После старта корабль преодолел гравитационное поле Земли и встал на заданную траекторию. На капитанский мостик пришел Войцеховский, пробормотал «Разрешите доложить…» и зачастил цифрами, цифрами, цифрами…
«Недаром его взяли в экипаж, хоть и, говорят, политический», – думал инженер Трофимов, дожидаясь своей очереди. Проблема требовала капитанского внимания. Центральный двигатель вел себя странно. Модель работы, сотню раз выверенная на Земле, почему-то никак не желала становиться явью. Давала сбои и отклонялась от нужных значений.

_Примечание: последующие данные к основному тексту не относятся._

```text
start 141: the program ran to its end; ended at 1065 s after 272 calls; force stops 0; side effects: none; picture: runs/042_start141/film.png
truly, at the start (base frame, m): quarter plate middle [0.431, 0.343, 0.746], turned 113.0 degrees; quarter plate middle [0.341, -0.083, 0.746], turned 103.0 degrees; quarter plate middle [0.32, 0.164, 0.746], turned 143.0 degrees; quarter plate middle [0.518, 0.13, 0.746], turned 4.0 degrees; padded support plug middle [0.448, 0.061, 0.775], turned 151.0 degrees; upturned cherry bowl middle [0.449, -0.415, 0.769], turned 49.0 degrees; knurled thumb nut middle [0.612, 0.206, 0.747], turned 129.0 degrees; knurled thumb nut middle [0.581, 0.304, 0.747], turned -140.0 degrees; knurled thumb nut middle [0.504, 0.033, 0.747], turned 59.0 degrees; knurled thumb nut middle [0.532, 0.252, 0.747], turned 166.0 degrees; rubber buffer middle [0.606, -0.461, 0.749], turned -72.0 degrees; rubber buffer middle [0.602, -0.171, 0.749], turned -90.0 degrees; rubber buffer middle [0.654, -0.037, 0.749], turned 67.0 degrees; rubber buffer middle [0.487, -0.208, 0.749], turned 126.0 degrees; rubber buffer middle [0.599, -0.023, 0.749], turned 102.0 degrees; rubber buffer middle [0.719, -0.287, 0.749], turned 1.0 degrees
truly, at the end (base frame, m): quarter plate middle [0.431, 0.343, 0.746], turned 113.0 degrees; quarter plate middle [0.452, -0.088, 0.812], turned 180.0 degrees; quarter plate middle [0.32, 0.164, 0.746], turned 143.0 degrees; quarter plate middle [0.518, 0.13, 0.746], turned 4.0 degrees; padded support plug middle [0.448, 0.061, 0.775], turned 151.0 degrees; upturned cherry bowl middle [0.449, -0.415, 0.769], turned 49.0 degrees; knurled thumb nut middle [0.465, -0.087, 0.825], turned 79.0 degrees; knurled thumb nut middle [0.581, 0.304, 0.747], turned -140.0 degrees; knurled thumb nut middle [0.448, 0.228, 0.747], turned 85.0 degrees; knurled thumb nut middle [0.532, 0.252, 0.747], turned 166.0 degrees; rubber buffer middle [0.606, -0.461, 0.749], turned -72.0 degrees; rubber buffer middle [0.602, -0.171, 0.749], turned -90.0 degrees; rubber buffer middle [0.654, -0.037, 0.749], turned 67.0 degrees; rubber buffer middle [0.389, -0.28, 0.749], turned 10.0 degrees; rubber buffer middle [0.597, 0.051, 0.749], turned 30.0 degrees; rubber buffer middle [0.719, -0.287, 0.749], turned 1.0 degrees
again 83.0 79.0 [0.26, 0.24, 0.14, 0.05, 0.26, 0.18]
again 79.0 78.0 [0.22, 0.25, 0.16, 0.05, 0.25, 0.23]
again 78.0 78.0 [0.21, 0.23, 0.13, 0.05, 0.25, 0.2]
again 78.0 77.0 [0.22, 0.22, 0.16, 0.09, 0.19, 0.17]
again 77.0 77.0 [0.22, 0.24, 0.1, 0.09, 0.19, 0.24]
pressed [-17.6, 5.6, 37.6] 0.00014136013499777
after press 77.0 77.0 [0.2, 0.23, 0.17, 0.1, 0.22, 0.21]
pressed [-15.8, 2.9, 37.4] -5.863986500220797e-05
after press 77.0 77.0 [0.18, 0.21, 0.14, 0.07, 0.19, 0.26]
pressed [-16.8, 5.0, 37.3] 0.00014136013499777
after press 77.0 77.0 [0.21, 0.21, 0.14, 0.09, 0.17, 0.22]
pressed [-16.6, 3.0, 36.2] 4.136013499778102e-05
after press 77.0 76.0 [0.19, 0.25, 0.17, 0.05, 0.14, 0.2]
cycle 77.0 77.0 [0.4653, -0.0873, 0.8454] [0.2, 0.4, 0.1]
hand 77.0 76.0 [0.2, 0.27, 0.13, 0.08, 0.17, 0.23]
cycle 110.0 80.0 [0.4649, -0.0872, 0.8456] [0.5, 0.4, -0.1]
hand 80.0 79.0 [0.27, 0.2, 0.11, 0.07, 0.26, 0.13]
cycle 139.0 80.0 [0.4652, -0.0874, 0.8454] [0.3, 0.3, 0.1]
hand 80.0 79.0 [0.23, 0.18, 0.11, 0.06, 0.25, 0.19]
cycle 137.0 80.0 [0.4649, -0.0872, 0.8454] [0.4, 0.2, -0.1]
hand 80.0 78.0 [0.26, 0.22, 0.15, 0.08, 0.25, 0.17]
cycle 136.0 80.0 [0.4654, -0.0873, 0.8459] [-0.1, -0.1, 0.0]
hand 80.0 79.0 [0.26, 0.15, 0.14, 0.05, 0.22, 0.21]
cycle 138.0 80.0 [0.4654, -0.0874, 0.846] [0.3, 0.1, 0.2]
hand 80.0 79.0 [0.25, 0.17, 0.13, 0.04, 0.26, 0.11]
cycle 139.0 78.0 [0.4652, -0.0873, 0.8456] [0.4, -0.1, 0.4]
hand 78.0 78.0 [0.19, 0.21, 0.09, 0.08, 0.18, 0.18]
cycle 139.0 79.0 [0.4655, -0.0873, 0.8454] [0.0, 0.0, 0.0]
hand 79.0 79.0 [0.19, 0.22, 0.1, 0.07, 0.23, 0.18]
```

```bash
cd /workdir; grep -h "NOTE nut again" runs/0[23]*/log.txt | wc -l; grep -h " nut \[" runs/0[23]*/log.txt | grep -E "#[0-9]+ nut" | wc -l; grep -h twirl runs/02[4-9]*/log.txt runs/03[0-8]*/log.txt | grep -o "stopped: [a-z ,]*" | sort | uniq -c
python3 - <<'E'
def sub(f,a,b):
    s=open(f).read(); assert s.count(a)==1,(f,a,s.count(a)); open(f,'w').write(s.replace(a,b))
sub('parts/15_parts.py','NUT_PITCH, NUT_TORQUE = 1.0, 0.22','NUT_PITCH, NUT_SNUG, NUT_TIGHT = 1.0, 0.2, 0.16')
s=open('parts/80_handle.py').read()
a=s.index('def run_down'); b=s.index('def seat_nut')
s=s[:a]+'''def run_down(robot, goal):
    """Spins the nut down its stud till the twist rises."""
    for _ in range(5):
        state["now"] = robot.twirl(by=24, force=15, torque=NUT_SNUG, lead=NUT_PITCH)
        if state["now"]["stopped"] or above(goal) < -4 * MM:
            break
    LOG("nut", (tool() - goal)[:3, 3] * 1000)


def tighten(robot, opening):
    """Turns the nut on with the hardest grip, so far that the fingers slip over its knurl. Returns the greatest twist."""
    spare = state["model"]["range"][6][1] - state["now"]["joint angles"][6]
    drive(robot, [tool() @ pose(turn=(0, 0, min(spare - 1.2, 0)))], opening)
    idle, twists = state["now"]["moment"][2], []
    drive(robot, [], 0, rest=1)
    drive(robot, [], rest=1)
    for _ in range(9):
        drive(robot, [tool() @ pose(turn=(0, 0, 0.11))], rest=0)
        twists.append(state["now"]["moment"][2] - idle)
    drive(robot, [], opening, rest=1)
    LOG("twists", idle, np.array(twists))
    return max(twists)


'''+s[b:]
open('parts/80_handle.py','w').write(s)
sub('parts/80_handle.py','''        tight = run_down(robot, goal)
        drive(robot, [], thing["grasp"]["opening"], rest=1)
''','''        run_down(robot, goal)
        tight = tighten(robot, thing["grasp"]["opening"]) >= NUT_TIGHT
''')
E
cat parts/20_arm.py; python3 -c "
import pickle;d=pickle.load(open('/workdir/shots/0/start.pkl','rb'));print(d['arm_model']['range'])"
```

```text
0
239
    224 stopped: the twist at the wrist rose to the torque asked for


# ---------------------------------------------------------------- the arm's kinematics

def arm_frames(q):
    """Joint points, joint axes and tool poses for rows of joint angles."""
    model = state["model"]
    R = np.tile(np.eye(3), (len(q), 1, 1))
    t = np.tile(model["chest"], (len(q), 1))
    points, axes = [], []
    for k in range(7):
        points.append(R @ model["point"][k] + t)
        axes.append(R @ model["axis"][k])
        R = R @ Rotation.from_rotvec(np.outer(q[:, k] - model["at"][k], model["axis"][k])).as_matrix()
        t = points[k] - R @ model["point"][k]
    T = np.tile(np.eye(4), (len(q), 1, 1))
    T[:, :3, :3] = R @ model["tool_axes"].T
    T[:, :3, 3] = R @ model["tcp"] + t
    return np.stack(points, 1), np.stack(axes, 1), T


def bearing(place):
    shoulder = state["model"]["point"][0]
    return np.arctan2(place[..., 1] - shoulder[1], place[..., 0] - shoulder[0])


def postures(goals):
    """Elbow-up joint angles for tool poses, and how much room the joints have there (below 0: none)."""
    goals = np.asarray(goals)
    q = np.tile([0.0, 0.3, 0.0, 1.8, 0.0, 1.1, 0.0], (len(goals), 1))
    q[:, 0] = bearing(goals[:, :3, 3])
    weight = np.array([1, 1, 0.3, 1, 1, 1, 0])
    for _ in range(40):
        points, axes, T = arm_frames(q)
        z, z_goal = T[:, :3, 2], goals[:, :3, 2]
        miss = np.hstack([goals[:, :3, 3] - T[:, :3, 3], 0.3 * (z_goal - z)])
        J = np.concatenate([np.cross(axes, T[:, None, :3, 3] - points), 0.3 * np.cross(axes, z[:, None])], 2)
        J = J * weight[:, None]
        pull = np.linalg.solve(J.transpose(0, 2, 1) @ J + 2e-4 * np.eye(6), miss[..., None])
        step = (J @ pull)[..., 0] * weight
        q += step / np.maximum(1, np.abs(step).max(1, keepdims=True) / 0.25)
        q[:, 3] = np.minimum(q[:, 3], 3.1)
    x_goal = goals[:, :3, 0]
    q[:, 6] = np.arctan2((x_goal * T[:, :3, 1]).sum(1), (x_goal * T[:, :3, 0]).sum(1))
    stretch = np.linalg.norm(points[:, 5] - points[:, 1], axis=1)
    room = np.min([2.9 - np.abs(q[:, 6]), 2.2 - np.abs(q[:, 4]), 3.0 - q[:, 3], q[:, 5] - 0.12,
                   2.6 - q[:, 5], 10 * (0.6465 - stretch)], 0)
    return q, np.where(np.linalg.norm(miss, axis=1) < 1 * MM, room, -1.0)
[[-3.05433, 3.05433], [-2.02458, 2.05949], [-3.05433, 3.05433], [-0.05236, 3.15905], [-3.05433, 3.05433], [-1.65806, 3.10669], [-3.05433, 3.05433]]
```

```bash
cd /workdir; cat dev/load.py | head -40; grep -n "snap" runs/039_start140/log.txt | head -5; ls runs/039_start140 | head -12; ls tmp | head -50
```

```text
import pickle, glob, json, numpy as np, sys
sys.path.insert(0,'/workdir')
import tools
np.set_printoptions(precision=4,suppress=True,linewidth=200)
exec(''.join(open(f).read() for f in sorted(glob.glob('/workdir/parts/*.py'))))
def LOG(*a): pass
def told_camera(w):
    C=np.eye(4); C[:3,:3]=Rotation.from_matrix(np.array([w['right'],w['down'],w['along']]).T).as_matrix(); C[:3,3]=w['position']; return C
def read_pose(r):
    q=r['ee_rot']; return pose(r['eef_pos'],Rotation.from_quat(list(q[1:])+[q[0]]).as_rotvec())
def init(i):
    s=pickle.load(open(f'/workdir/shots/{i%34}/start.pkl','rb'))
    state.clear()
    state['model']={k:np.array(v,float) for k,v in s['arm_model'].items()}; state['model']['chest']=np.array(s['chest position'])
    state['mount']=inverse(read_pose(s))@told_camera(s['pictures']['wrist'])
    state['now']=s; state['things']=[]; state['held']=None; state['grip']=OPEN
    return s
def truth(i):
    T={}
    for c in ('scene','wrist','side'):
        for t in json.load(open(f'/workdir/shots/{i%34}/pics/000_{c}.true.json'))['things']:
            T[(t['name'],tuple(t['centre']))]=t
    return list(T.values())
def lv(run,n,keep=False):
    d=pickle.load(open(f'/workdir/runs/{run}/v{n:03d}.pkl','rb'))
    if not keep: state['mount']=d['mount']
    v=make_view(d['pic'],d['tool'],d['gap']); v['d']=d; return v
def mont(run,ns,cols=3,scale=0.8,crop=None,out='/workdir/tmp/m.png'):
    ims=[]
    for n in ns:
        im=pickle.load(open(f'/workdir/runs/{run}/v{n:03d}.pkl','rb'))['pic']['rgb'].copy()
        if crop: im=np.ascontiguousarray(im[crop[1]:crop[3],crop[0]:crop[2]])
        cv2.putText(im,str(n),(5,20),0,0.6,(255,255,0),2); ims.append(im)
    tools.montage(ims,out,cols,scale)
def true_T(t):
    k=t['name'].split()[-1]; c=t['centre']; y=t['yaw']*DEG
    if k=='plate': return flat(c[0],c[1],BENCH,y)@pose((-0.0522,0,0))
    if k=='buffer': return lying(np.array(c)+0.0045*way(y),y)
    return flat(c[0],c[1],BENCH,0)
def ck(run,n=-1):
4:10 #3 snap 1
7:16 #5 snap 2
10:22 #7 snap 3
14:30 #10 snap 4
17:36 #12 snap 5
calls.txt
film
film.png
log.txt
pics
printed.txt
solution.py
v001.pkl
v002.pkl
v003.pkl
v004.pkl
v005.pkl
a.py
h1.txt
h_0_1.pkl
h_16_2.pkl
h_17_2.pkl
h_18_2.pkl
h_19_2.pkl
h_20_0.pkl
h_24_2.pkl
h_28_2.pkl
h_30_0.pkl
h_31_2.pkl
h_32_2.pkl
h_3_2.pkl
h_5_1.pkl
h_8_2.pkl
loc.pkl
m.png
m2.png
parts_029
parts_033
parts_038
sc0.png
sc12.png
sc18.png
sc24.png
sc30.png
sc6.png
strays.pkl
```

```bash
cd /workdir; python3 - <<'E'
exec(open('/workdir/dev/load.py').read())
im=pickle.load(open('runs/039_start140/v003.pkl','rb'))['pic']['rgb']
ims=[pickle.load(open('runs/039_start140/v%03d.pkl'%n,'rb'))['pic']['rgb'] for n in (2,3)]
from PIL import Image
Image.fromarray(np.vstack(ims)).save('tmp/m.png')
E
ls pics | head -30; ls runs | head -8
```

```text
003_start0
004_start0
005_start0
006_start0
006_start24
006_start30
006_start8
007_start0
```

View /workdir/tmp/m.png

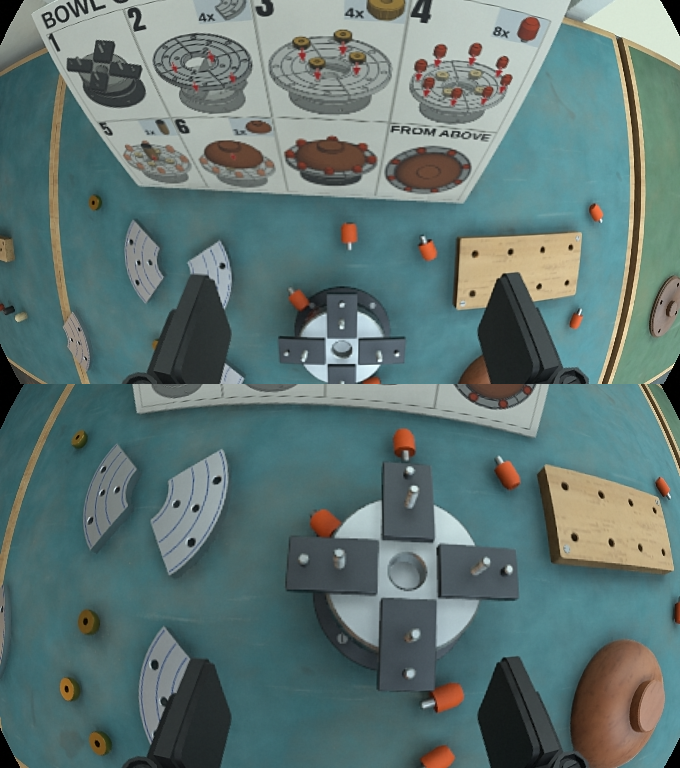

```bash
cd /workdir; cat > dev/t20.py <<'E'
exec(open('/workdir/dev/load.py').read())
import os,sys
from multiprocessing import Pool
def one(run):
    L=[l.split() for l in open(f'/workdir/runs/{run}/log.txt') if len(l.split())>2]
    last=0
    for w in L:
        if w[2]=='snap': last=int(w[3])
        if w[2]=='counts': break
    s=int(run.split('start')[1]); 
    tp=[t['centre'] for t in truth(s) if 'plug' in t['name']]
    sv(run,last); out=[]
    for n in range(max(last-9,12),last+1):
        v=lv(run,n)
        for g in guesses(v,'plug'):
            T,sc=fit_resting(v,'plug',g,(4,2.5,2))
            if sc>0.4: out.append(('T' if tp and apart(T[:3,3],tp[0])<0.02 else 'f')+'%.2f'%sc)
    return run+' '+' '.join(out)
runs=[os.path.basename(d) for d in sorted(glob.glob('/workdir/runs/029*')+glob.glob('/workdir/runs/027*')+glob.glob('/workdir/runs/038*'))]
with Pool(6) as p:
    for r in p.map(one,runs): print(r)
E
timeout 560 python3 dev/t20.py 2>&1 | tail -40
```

– Войцеховский, ты безумец! – За три дня до вылета они сидели в том же парке. Августовская жара разогнала любителей прогулок, скамейки были пустые – вдоль всей аллеи.
Очередь в продуктовый изнемогала. Люди обмахивались газетами, прикрывали голову от палящих лучей авоськами, пакетами, загораживались ладонями…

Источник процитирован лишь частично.